Quasilinearization with regularizing tensor paraproducts
Oluwadamilola Fasina
TL;DR
The paper addresses nonlinear actions $A(f)$ where $f$ has mixed dyadic Hölder regularity by developing continuous and multiscale tensor paraproducts to quasilinearize $A(f)$. The core approach replaces the operator $T: f \mapsto A(f)$ with a tensor paraproduct representation $\Pi^{(t,t')}_{(A',A'')}$, and its multiscale discretization $\Pi^{(N,N')}_{(A',A'')}$, yielding $A(f) = \tilde{A}_{(N,N')}(f) + \Delta_{(N,N')}(A,f)$, where the residual $\Delta_{(N,N')}(A,f)$ has twice the regularity of $f$, i.e., $\Delta_{(N,N')}(A,f) \in \Lambda_{2\alpha}([0,1]^2)$ with $\|\Delta_{(N,N')}(A,f)\|_{\Lambda_{2\alpha}} \le C_A \|f\|_{\Lambda_{\alpha}}$. The construction relies on a telescoping expansion across tensor scales, bilinear interpolation in scale parameters, and a careful bounding of residual terms; the residual regularity is validated via a key lemma linking mixed Hölder regularity to decay of tensor-wavelet coefficients.
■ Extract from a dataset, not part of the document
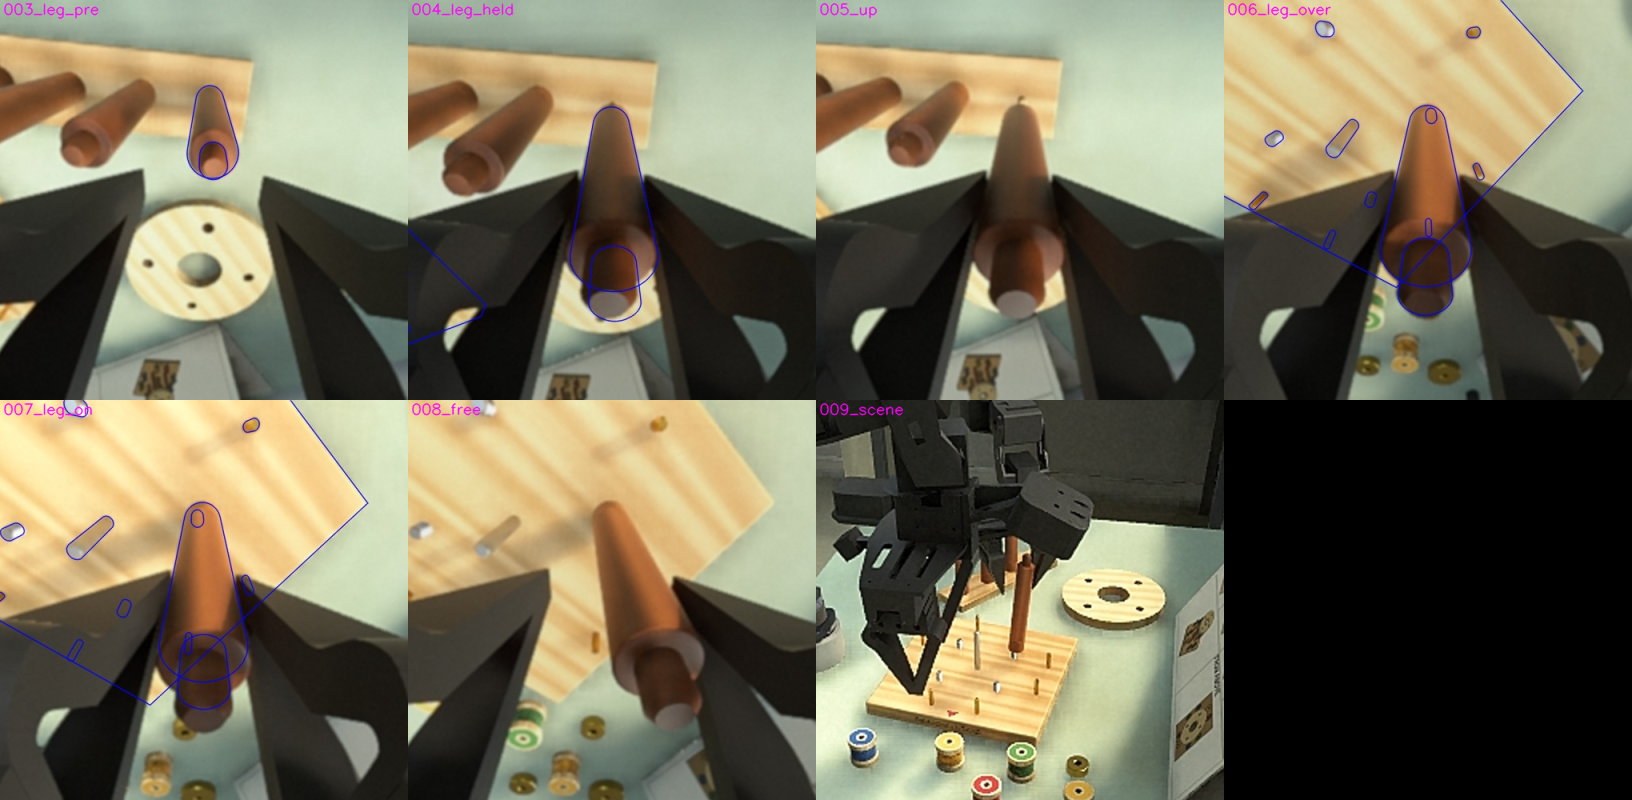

A computational example demonstrates the practical utility by illustrating how the multiscale paraproduct isolates singular structure while smoothing the nonlinear action. Overall, the framework provides a principled way to separate singular and smooth components in multiscale data and PDE-like settings, with provable regularity gains for the residual.
Abstract
We extend Bony's celebrated work on paraproducts to continous and multiscale \emph{tensor} paraproducts. For $A \in \mathcal{C}^2(\mathbb{R})$ and $f \in Λ_α([0,1]^2, d_d(x,y)^α \times d'_d(x',y')^α)$, we construct an approximation, $\tilde{A}_{(N,N')}(f)$ to $A(f)$, replacing the operator $T: f \to A(f)$ with the continous tensor paraproduct, $Π^{(t,t')}_{(A',A'')}$, and the multiscale tensor paraproduct $Π^{(N,N')}_{(A',A'')}:f \to \tilde{A}_{(N,N')}(f) + Δ_{ (N,N')}(A,f)$. In the multiscale case, we provide estimates on the residual, $Δ_{(N,N')}(A,f)$, and show it has twice the regularity of $f$ such that $Δ_{(N,N')}(A,f) \in Λ_{2 α}([0,1]^2)$ and $\lVert Δ_{(N,N')}(A,f) \rVert_{Λ_{2α}([0,1]^2)} \leq C_A \lVert f \rVert_{Λ_α([0,1]^2)} $. Our theoretical findings are supplemented with a computational example.